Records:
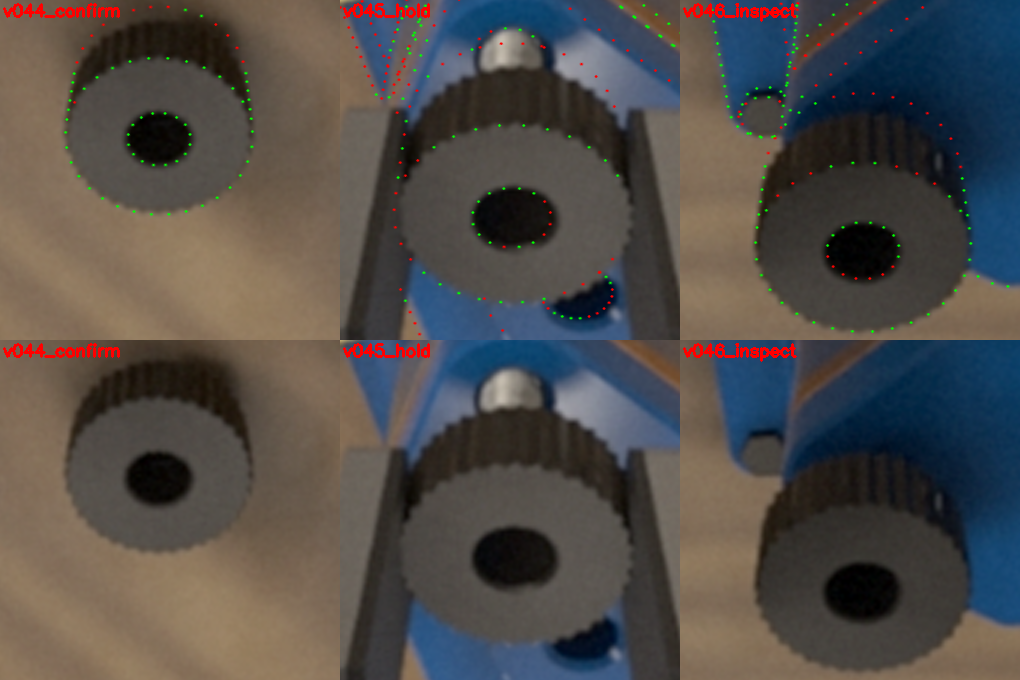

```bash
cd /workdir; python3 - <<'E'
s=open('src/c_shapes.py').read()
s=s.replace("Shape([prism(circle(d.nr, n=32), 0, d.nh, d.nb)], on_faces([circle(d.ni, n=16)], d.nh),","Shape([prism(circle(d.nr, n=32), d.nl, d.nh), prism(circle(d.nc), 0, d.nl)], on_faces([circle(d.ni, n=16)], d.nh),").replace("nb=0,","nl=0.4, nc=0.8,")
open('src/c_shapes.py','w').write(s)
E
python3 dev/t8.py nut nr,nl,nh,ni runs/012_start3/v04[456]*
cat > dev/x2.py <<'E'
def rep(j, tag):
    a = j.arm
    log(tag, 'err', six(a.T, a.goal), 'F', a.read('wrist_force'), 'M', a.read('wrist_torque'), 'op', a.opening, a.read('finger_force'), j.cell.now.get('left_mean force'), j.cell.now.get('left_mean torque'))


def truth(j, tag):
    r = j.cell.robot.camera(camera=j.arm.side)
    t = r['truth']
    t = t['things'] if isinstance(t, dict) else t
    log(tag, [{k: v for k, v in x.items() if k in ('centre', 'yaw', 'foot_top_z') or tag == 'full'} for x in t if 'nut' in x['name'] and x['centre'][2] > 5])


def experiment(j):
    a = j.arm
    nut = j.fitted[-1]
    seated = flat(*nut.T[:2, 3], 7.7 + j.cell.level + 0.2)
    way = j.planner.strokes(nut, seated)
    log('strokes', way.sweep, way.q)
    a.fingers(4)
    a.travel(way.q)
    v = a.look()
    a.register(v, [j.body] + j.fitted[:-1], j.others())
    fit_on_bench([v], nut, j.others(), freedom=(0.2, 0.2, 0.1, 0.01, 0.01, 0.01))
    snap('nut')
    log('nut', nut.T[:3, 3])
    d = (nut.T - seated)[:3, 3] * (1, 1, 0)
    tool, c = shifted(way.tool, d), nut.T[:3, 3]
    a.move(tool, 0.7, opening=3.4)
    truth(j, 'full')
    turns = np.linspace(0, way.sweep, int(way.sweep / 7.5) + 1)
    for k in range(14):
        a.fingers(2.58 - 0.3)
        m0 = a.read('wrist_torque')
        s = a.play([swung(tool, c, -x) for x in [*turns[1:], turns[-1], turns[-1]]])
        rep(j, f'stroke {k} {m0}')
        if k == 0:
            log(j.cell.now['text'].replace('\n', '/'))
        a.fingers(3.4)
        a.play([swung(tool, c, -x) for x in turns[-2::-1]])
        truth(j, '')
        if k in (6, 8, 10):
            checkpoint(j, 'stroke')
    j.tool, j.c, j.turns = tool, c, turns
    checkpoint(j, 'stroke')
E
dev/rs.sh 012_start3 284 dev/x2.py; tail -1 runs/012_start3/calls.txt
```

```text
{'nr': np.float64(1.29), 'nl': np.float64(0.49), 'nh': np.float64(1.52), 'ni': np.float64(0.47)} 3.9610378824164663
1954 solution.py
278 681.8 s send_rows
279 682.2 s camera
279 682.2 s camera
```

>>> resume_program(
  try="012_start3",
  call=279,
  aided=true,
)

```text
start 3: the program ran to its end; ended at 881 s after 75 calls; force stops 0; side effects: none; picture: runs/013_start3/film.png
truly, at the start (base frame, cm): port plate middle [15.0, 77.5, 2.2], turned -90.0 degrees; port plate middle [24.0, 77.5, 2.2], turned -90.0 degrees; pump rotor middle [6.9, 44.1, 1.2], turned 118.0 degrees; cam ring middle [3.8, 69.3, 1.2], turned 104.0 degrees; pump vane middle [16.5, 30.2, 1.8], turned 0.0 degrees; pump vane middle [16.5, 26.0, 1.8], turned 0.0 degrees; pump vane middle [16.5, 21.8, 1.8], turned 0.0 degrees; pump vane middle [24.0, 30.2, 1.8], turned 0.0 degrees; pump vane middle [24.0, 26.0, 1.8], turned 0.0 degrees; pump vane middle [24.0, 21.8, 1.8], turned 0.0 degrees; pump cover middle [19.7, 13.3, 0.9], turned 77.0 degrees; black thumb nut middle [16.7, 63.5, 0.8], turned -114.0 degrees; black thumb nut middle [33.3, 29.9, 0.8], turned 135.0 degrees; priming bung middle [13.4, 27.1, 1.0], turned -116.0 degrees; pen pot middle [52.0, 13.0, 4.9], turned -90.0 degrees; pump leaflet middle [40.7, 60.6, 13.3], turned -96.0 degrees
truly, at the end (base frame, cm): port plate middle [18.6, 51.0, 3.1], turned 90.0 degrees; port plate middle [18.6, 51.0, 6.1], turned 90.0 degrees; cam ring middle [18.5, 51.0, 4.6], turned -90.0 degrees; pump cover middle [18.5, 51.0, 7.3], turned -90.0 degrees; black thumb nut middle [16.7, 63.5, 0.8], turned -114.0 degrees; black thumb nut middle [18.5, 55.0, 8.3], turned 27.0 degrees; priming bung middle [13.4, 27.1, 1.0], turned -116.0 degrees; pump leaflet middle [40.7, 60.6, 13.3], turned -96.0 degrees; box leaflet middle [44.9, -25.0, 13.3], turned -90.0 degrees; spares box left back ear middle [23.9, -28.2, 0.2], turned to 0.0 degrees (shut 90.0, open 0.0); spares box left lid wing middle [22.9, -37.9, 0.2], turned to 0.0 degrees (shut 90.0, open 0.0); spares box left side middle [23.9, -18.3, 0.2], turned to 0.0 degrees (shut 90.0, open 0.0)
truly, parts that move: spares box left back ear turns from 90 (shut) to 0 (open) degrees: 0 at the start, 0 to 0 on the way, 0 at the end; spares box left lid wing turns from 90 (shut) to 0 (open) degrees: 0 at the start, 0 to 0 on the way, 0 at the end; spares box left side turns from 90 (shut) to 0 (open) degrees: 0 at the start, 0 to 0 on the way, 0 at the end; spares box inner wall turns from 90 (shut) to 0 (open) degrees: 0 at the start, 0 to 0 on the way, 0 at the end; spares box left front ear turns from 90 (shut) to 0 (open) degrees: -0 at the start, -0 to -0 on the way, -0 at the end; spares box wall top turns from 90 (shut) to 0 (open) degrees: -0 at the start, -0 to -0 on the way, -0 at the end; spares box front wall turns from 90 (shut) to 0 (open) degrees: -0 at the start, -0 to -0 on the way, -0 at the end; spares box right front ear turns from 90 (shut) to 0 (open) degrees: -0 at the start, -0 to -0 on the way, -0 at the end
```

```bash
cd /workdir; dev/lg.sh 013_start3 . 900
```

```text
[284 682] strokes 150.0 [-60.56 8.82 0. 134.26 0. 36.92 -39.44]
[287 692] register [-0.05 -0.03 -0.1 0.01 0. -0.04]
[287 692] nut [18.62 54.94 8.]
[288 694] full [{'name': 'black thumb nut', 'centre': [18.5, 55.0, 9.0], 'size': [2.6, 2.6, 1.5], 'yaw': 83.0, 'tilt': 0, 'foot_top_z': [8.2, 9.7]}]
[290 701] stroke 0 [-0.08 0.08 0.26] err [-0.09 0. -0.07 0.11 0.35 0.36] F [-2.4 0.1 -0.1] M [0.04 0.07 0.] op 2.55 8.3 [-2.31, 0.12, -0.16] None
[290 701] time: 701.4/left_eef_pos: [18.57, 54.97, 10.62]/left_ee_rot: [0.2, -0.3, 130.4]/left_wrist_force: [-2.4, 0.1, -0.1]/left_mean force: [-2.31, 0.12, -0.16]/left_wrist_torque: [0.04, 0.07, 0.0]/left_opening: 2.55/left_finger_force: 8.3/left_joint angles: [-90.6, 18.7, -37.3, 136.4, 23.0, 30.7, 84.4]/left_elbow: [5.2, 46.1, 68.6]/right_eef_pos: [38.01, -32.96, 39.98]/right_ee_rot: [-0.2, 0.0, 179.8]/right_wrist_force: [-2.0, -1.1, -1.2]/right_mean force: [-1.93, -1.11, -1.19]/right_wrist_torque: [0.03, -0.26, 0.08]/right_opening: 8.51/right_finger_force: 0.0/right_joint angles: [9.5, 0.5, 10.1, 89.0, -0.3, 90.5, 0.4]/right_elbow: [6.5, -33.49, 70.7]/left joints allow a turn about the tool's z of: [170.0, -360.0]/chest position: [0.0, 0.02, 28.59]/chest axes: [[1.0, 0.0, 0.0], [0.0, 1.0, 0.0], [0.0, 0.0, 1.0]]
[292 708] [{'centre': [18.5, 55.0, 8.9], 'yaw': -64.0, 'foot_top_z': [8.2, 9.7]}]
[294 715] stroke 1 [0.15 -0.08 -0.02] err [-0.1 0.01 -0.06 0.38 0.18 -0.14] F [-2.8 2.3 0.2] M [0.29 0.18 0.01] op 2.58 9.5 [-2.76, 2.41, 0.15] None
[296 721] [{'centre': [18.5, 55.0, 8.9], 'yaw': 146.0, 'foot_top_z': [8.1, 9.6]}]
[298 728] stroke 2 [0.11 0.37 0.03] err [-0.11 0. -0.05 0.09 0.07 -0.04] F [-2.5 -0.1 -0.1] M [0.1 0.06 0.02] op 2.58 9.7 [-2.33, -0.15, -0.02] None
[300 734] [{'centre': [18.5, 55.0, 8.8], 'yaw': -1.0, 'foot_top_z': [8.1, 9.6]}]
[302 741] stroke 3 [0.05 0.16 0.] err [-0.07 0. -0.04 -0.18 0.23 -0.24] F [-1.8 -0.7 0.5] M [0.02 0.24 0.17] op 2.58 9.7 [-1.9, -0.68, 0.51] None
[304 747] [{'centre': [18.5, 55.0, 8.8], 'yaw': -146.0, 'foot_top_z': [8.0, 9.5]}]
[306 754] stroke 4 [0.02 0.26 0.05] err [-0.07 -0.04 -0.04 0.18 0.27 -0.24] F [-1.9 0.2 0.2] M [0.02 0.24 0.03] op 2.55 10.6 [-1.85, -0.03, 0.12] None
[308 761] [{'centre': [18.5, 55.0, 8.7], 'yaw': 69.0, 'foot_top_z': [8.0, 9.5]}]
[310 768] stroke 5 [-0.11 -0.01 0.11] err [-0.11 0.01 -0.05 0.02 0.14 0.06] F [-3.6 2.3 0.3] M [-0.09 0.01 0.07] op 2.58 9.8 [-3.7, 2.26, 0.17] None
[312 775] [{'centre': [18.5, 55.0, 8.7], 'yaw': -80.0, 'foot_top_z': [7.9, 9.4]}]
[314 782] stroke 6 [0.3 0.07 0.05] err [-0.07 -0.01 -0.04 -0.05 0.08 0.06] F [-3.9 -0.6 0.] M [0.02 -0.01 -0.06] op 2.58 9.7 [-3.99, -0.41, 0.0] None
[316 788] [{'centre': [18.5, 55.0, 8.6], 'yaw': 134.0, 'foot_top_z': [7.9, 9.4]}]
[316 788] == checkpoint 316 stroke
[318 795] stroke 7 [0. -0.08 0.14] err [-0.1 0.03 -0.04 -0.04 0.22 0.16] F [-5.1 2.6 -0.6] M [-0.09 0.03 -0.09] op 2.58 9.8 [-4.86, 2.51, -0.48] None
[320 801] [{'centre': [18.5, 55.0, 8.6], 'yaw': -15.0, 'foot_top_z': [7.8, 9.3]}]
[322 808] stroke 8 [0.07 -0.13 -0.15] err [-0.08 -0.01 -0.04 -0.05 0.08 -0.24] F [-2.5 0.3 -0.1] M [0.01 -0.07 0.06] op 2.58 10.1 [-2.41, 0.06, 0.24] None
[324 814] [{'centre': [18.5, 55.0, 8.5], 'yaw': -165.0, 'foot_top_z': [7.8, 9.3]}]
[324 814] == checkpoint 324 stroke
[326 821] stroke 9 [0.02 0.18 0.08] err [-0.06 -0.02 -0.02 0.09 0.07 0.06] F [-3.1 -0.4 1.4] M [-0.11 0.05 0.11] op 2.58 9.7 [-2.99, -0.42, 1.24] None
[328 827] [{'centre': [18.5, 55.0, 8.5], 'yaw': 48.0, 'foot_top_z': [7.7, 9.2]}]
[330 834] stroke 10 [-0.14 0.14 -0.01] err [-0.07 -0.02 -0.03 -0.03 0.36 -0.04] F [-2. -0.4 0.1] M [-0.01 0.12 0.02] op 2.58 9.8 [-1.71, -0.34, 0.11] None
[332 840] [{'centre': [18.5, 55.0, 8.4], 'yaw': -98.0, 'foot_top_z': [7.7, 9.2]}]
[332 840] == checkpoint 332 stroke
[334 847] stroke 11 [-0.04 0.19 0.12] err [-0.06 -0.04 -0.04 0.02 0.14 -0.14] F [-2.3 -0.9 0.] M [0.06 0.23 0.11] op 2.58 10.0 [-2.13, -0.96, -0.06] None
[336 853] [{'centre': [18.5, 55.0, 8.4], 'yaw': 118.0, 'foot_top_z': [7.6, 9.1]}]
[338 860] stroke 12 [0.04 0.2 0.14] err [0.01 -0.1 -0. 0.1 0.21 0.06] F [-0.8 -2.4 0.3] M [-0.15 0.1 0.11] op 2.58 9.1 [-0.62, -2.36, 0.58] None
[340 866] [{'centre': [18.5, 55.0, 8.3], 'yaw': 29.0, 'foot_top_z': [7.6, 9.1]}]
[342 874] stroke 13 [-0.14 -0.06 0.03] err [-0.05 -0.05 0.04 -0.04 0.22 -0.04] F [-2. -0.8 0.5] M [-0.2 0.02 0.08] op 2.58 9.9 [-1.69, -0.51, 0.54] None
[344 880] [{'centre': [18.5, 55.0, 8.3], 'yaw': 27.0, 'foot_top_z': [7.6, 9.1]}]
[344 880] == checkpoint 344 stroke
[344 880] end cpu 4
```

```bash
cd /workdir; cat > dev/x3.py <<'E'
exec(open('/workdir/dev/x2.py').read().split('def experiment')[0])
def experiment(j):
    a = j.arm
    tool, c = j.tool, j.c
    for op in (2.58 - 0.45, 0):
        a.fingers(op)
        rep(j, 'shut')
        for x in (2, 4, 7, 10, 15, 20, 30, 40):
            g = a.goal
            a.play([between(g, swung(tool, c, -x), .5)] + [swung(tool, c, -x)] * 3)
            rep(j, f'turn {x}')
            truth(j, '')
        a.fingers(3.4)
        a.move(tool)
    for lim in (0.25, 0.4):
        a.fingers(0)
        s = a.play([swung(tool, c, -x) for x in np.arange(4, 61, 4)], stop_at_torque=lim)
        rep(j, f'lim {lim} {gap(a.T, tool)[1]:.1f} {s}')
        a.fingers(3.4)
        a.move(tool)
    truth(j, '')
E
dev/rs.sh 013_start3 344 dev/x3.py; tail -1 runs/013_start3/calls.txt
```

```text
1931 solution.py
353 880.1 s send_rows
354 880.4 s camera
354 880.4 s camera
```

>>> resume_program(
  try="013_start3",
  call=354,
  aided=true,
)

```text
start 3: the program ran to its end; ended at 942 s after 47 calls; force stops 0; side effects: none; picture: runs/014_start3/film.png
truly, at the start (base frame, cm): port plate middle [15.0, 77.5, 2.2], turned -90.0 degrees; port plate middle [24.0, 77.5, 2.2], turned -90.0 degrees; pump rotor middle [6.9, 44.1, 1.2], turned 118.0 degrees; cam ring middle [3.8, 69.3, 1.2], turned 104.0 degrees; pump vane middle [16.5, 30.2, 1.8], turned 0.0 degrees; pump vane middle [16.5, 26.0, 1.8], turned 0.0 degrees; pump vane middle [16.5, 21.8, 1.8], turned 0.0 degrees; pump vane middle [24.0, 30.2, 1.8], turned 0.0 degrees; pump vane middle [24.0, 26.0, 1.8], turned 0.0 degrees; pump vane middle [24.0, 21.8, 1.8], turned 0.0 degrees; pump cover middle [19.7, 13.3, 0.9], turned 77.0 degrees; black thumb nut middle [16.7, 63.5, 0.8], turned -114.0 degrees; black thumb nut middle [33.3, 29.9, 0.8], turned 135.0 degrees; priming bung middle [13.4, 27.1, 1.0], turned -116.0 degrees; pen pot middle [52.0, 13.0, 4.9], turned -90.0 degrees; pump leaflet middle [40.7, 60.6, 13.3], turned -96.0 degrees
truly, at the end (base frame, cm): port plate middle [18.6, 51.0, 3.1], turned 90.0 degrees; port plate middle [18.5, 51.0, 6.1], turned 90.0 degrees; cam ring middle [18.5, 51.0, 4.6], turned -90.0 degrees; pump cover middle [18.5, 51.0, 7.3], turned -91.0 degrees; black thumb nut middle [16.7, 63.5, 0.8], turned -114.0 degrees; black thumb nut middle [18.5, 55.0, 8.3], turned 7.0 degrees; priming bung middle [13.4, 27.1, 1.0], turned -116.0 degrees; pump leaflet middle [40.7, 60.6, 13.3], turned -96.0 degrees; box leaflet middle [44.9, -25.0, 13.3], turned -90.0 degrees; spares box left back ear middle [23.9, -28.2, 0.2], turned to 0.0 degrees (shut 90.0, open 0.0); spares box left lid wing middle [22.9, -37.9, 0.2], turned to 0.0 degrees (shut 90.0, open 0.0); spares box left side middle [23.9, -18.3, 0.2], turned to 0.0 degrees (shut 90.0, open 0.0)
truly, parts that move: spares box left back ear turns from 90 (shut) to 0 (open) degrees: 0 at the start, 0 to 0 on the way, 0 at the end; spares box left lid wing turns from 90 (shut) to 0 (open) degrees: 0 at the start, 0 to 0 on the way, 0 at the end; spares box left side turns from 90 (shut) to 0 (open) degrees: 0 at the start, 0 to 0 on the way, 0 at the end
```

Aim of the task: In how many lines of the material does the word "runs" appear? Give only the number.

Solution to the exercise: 5